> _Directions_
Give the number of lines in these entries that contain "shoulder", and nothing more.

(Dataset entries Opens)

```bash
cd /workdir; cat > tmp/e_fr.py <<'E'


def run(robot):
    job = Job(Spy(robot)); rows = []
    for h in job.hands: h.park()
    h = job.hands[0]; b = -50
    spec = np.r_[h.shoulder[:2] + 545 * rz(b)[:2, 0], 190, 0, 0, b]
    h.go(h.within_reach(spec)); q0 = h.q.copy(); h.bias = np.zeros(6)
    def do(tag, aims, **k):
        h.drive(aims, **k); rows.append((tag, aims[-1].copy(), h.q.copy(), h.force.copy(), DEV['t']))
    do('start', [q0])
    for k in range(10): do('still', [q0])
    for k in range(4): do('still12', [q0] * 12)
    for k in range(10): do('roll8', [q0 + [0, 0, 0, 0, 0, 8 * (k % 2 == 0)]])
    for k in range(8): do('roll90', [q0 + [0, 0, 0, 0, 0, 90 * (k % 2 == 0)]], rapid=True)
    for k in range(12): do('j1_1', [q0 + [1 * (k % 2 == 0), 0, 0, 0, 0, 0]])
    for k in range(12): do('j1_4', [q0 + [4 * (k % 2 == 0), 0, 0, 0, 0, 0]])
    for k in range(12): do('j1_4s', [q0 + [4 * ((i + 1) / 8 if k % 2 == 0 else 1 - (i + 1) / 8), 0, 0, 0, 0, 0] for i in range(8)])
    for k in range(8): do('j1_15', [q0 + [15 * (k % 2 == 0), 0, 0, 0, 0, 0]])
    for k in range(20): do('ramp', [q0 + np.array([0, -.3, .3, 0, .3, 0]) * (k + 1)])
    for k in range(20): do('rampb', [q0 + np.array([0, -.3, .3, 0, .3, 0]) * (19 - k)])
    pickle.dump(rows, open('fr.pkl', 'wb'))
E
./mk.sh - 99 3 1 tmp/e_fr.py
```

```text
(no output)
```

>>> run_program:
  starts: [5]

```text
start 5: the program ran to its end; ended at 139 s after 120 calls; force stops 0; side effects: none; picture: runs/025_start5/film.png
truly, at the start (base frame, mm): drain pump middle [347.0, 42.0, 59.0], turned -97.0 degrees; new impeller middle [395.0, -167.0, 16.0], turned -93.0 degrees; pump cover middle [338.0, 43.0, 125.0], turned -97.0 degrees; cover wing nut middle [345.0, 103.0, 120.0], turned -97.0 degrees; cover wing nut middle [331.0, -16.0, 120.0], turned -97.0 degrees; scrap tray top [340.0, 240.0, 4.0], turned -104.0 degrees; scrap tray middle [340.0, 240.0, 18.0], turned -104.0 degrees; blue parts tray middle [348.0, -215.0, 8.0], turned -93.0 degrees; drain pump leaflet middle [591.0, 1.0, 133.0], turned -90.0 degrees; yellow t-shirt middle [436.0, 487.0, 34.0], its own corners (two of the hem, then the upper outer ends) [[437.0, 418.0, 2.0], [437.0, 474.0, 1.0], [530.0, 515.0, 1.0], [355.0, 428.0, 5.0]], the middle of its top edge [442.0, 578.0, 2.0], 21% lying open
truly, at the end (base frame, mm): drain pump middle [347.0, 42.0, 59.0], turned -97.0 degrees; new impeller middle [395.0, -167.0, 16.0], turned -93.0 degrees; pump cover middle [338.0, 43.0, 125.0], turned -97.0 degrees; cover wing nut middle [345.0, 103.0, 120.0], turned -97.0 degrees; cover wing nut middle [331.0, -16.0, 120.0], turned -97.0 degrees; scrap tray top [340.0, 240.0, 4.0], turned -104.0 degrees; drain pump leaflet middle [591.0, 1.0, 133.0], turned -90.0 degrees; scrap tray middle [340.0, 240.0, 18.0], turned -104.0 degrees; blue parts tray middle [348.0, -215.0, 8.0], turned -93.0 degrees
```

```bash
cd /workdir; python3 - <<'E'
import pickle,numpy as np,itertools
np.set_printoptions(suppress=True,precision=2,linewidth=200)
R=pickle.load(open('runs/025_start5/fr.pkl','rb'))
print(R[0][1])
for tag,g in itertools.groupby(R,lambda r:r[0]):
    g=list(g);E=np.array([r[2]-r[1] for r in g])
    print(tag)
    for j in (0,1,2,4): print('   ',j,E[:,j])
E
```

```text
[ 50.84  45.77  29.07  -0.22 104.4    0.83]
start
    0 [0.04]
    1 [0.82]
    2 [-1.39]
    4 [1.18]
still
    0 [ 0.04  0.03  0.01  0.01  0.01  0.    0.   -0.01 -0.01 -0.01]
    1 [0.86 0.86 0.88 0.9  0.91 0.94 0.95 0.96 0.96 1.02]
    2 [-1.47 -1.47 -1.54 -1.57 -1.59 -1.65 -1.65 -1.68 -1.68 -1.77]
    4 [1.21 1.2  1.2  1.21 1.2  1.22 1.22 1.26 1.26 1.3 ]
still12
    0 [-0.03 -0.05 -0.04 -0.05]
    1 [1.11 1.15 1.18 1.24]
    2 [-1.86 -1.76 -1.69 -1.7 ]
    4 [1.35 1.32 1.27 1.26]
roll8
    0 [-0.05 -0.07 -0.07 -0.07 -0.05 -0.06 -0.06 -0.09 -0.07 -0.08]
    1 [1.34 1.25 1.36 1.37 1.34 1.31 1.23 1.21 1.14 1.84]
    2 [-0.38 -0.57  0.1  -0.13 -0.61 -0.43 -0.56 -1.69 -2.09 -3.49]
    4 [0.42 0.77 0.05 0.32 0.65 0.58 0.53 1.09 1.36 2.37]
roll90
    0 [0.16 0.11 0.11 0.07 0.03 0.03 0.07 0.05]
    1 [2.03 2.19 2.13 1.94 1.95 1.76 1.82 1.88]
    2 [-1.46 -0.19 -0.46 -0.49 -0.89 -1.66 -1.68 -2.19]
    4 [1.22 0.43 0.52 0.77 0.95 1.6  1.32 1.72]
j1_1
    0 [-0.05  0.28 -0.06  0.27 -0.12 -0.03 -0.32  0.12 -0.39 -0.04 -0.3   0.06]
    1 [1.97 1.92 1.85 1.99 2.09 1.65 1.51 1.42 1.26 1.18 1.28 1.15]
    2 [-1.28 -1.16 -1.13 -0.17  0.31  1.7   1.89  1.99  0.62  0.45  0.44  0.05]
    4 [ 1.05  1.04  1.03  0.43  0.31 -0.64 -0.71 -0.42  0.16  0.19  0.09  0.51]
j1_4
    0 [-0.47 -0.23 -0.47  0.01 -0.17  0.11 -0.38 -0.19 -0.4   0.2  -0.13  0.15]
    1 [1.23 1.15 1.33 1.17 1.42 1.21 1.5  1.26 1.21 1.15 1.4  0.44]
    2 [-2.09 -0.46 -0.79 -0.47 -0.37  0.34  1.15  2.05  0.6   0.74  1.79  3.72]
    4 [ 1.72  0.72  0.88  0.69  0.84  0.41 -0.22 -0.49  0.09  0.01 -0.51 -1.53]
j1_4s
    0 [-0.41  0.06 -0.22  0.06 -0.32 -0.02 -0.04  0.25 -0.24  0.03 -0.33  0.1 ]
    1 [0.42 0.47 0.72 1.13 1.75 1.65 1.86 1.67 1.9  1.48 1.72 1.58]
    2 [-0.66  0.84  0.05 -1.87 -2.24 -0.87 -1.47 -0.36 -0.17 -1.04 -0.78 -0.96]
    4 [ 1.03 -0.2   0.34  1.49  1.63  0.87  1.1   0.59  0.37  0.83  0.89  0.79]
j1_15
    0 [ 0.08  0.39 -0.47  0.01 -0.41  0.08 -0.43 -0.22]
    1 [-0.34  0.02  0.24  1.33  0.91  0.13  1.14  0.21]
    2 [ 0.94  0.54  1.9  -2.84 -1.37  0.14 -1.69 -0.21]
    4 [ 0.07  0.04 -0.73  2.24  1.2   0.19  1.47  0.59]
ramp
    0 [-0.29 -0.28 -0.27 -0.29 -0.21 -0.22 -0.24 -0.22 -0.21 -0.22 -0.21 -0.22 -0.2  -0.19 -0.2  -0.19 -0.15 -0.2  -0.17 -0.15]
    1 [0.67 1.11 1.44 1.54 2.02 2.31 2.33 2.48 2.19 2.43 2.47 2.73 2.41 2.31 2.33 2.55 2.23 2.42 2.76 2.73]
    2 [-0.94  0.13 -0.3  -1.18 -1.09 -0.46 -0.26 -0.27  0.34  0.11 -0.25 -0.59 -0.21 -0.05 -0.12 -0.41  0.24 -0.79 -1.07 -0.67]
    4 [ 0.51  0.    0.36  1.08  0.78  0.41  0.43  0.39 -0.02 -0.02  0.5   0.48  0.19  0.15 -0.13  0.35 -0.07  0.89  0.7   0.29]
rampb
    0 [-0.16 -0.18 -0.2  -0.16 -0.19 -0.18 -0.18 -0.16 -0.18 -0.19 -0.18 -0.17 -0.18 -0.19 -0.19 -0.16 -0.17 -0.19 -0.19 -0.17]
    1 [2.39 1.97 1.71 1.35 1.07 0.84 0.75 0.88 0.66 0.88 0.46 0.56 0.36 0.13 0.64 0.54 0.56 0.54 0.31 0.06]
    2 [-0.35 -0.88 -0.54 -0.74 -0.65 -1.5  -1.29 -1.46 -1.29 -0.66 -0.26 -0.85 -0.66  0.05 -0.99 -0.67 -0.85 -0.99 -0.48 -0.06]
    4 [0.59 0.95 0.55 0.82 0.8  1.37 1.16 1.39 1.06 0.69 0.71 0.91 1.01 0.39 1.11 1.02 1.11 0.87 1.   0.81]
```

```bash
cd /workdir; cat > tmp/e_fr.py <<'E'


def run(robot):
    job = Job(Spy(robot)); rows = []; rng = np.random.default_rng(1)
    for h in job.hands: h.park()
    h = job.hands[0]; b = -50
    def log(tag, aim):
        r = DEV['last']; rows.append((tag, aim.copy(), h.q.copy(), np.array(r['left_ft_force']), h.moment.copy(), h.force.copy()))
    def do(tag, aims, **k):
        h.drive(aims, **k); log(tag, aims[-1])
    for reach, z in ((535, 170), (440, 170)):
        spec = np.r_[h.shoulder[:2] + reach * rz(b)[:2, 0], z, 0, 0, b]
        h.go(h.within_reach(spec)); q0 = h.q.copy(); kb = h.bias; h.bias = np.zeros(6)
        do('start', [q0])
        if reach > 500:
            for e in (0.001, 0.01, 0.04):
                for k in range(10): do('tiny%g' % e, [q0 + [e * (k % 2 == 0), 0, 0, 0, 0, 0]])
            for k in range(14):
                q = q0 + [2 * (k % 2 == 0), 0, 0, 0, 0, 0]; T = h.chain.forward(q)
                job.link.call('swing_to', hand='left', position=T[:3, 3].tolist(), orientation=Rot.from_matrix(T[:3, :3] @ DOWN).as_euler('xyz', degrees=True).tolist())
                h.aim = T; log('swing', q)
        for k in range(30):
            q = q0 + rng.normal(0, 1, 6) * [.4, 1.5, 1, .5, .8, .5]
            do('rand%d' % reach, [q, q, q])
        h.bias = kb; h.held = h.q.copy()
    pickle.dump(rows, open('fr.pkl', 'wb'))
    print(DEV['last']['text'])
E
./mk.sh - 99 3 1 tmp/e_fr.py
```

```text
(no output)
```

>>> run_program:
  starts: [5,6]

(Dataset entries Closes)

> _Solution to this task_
2